Selang sehari kemudian, Leo baru ingat ternyata mengantongi alamat Teni dari Liana, sang adik. Buru-buru, ia bersama sopir mendatangi alamat rumah tersebut. Setelah lebih dari 70 tahun, Leo akhirnya bertemu kembali dengan Teni. Tulisan Leo di secarik kertas yang dibuang di Kali Paseban terwujud. (till) we meet again, my love.
Lewat perjumpaan itu, Leo mengetahui bahwa suami Teni telah meninggal. Kemampun raganya juga sudah banyak berkurang. Teni mengalami gangguan pada indera pendengaran. Penglihatannya agak buram. Tubuhnya pun harus ditopang oleh tongkat agar bisa melangkah. Kebetulan, Leo memiliki kemampuan penyembuhan melalui teknik chi kung. Jadi, tiap kali mengunjungi Teni, ia juga mengobatinya.
Suatu hari, Leo datang ke rumah Teni. Sebelum tiba di sana, sopir pribadi Leo sempat memberitahu bahwa rumah Teni terpasang sejumlah kamera tersembunyi. Leo tak mengingat pesan sopirnya itu. Lagi pula, ia juga tak mungkin macam-macam.
Nah pada saat itu, atas persetujuan Teni, Leo hendak menerapi syaraf penglihatan dan pendengarannya. Jadi, awalnya ia memegang tangan kemudian pipi. Ketika Leo hendak melanjutkan, tiba-tiba telepon di rumah Teni berdering. “Mam, mengapa si om itu tangannya pegang-pegang (tangan dan pipi)?,” ujar Teni, mengulang pertanyaan sang anak, sambil tertawa.
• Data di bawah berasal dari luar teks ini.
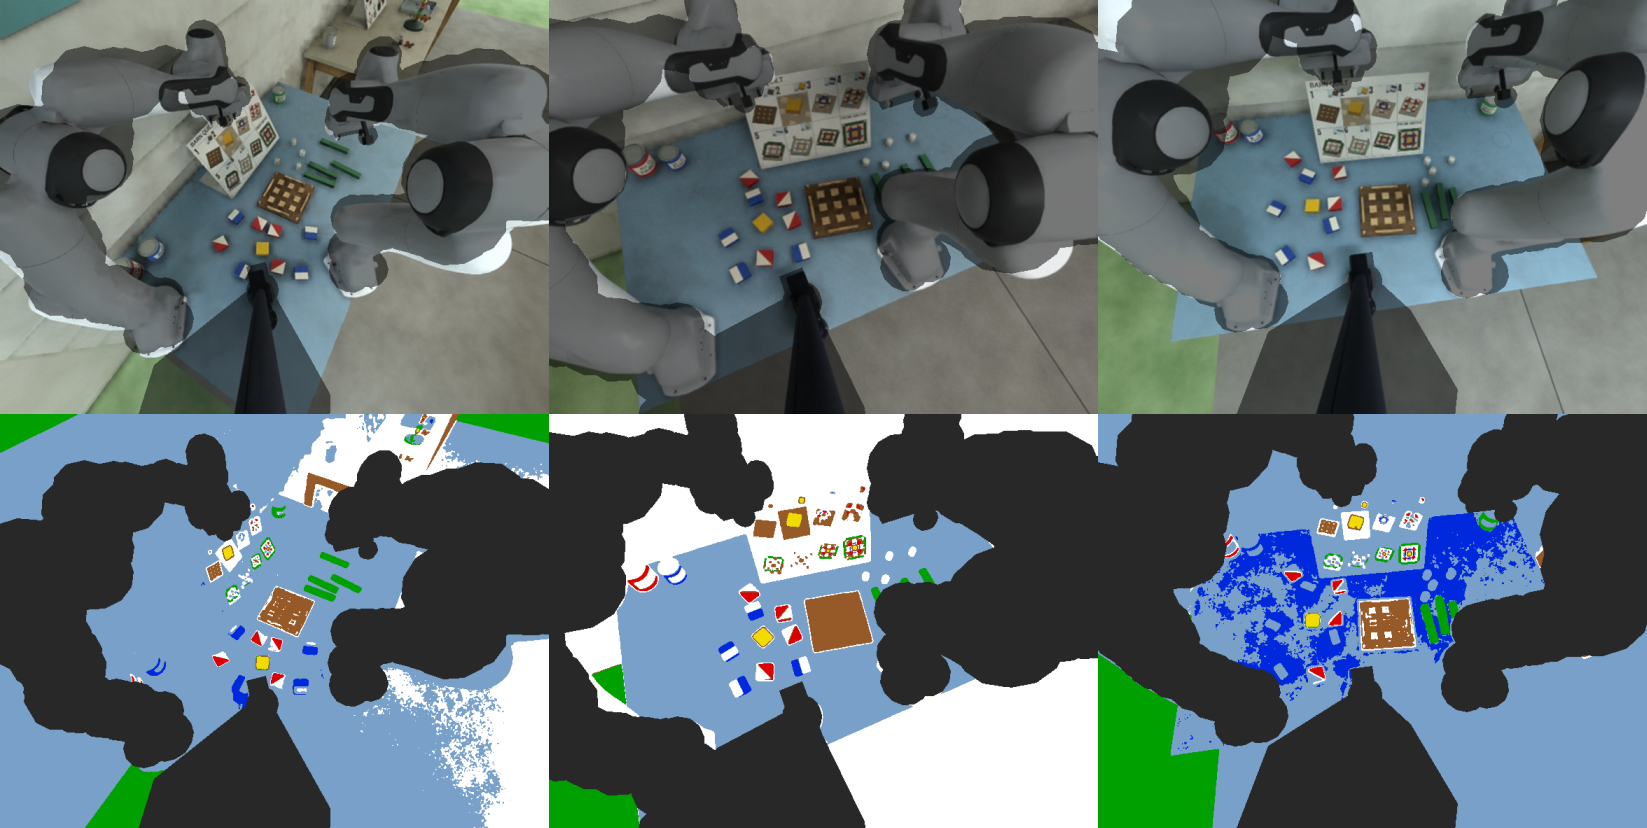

Teni bersyukur berkat pertolongan Leo gangguan penglihatan dan pendengarannya berangsur berkurang. Beberapa bulan setelah bertemu, opa dan oma ini bertunangan. Peresmian ini disaksikan oleh Romo Melky Toreh MSC. Teni kemudian dibaptis oleh Pastor Antonius Suyadi. Pastor Suyadi pulalah yang memberkati pernikahan Teni dengan Leo di Gereja St Yakobus Kelapa Gading, Keuskupan Agung Jakarta, pada Januari lalu. Anak dan cucu mereka mempersiapkan secara optimal seluruh rangkaian acara.
Bawa dalam Doa
Mereka telah hidup bersama. Setelah sempat sendiri karena masing-masing pasangan telah meninggal, kini mereka bisa saling berbagi kisah, suka, dan duka. Leo merasa amat terbantu dengan kehadiran Teni dalam babak baru kehidupannya. Ia ada teman untuk berbagi cerita. Sementara Teni merasa kehadiran Leo merupakan berkat baginya. Gangguan pada sejumlah inderanya kini berangsur membaik berkat talenta yang dimiliki Leo.
Teni juga mengakui, keputusan besar tersebut didahului dengan doa. Dalam setiap doa, ia memohon kekuatan kepada Tuhan, bila memang harus terus tinggal dan mengerjakan segala sesuatu sendiri. “Mungkin ini jawaban Tuhan. Dia merasa saya sudah cukup berjuang sendirian selama ini. Dia mengirimkan Leo untuk menolong dan menemani saya,” ungkapnya.